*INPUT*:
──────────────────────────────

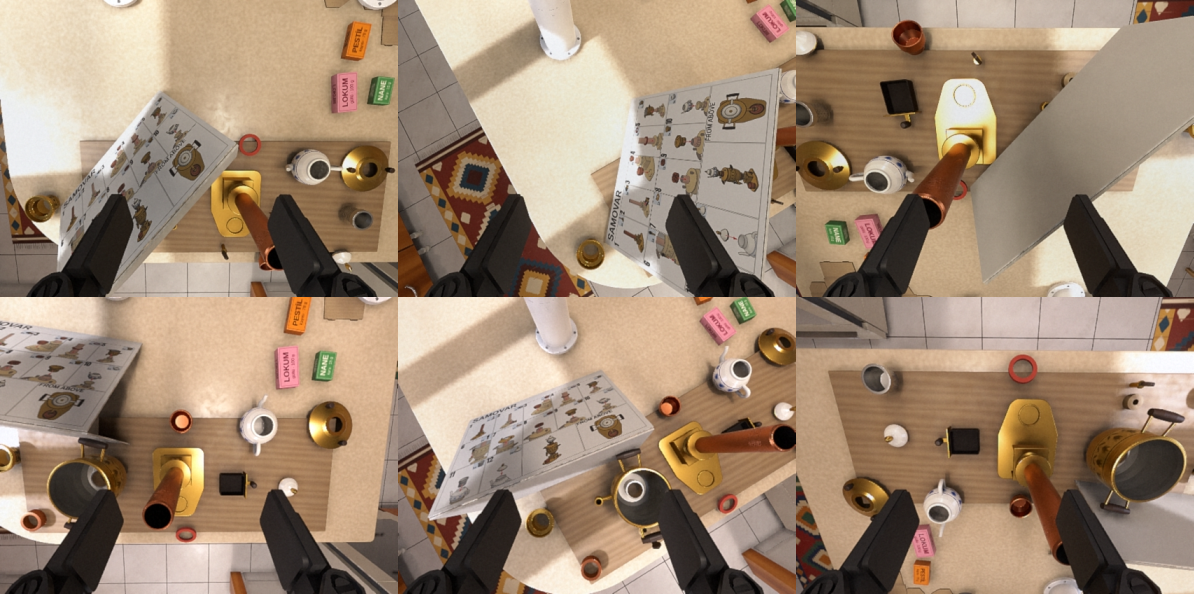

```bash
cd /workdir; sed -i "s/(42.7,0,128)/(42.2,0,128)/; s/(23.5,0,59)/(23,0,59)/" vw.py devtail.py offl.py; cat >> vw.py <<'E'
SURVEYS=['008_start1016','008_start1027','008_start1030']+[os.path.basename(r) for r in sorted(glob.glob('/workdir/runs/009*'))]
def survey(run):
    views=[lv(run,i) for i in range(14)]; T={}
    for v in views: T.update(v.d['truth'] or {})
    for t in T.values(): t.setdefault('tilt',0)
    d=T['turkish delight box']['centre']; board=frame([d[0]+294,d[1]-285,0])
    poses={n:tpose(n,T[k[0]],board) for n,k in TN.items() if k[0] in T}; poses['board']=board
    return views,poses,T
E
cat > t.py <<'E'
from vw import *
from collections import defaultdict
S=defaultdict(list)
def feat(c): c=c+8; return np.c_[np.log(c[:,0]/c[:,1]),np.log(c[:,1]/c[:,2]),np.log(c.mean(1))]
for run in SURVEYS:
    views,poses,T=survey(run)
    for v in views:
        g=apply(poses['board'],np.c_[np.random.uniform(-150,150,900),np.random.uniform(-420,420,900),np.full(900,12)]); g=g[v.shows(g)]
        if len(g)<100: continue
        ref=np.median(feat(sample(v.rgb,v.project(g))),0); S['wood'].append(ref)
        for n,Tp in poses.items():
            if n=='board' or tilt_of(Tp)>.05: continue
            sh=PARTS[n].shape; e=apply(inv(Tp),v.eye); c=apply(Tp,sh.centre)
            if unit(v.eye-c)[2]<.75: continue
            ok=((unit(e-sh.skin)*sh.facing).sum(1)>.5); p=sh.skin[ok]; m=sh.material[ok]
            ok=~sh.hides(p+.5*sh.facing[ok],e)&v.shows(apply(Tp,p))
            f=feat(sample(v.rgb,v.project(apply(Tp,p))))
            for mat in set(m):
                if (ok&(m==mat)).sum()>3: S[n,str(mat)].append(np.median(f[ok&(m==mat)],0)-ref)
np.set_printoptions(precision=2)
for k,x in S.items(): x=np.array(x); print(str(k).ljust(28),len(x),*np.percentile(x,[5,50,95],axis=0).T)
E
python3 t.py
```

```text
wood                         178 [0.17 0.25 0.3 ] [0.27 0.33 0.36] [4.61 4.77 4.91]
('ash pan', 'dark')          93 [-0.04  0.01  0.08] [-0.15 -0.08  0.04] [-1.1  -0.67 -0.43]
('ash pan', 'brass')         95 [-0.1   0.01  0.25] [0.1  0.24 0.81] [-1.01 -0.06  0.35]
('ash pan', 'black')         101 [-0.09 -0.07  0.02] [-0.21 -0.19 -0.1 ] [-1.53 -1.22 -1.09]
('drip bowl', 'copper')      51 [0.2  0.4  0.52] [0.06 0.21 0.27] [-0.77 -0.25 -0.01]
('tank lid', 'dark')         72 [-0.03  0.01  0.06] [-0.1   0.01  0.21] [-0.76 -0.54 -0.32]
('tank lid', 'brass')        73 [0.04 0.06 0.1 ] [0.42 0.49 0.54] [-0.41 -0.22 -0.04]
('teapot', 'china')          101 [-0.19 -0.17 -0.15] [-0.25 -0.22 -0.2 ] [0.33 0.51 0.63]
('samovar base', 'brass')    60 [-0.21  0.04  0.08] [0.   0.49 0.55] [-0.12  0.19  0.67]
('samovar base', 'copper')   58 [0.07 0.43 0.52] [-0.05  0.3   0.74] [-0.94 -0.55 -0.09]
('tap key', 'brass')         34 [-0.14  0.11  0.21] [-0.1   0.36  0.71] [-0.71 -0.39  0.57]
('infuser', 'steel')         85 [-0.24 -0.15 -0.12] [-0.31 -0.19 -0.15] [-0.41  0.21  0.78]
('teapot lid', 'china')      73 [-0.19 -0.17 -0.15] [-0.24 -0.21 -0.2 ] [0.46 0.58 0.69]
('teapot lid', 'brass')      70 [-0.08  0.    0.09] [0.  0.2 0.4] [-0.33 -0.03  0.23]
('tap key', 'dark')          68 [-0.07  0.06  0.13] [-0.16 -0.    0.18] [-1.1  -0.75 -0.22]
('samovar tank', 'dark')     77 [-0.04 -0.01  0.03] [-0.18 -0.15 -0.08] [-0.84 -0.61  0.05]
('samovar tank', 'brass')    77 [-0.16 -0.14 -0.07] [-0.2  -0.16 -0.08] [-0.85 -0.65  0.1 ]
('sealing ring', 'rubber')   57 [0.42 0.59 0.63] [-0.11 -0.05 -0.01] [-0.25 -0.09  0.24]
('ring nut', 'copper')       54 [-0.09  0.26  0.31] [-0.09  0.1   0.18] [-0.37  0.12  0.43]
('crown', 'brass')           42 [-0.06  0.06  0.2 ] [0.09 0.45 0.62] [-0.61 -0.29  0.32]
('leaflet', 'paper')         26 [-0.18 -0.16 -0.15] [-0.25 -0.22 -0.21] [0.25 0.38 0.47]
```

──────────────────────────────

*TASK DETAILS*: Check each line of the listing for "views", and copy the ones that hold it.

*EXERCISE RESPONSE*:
    views=[lv(run,i) for i in range(14)]; T={}
    for v in views: T.update(v.d['truth'] or {})
    return views,poses,T
    views,poses,T=survey(run)
    for v in views:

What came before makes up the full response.